L’affaire Facebook n’est pas la seule qui fait le plus parler d’elle en termes de protection des données personnelles. Il y a aussi celle concernant Gindr, la célèbre application de rencontres gay. Dans l’objectif d’améliorer ses services, celle-ci n’a pas hésité à partager avec deux prestataires extérieurs des données utilisateurs. Mise en cause dans cette affaire, l’entreprise refuse de faire un mea culpa, mais affirme sa volonté de ne plus recourir à une telle pratique. Mais que dit la loi sur une affaire de ce genre ? Eléments de réponse dans cet article.
Recueil et utilisations polémiques de statuts sérologiques
Grindr est l’une des rares applications de rencontre où il existe un champ concernant le statut sérologique au moment de l’inscription. Certes, le remplissage est facultatif, mais cela n’enlève en rien le fait que cette pratique est inhabituelle. Par ailleurs, dans son article 8, la loi informatique et libertés interdit la collecte des données sensibles, entre autres celles concernant la santé ou la vie sexuelle d’un individu.
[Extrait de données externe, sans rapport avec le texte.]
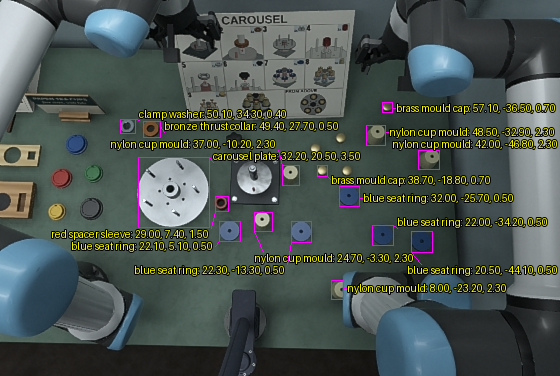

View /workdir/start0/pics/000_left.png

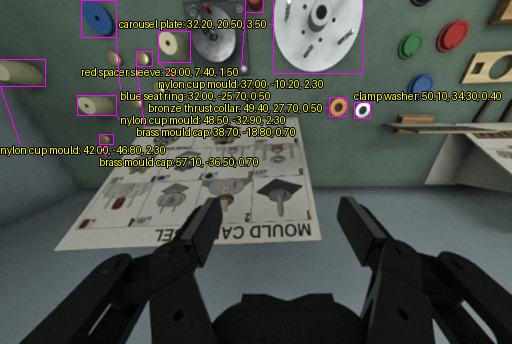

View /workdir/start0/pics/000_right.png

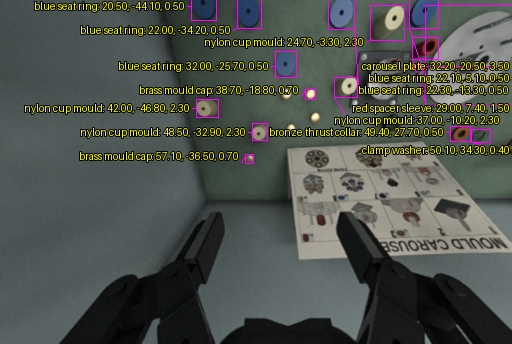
Le même texte prévoit cependant des exceptions, parmi lesquelles le fait que la personne concernée a fourni un consentement exprès. Pour justifier ces exceptions cependant, il faut prouver la pertinence desdites données dans le fonctionnement d’un tel site. Clémence Scottez, chef du service des affaires économiques de la Cnil, pense que le statut sérologique ne devrait pas y avoir sa place. La collecte n’est ainsi, pour elle, pas légitime.
Grindr a-t-elle le droit au partage de ces données ?
Pour ses dirigeants, il est insensé de comparer cette affaire à celle qui a mis à mal depuis quelques semaines le géant Facebook, en parlant notamment de « pratiques standard dans l’industrie ». Ils affirment même détenir l’une des clauses contractuelles les plus strictes en matière de confidentialité et sécurité des données et de vie privée. Le site de rencontres soutient, par ailleurs, qu’il ne pourra jamais vendre les informations confidentielles de ses membres.
Si son explication s’est arrêtée là, la polémique ne risquait pas de s’enfler. Malheureusement, Grindr a préféré aller plus loin en renvoyant la balle à ses membres, disant que ceux-ci savaient que les informations sur leur profil deviennent publiques. Pourtant la loi française indique clairement que ce partage « doit faire l’objet d’un consentement exprès et spécifique, sauf si le tiers agit en tant que « sous-traitant », sous le seul contrôle de l’éditeur du site qui l’emploie, et ne traite pas les données pour son propre compte ». Ce statut de sous-traitant peut cependant être sujet à débats et lorsqu’il a été contacté par un journaliste, l’un des prestataires qui a reçu ces données a soutenu que le traitement de ces informations se réalise pour le compte du site de rencontres.
À l’heure où nous écrivons cet article donc, Grindr ne risque quasiment rien, mais il ne pourra agir de la même façon après la mise en vigueur du règlement général sur la protection des données. Ce texte prévoit en effet des conditions plus strictes de validité du consentement des utilisateurs.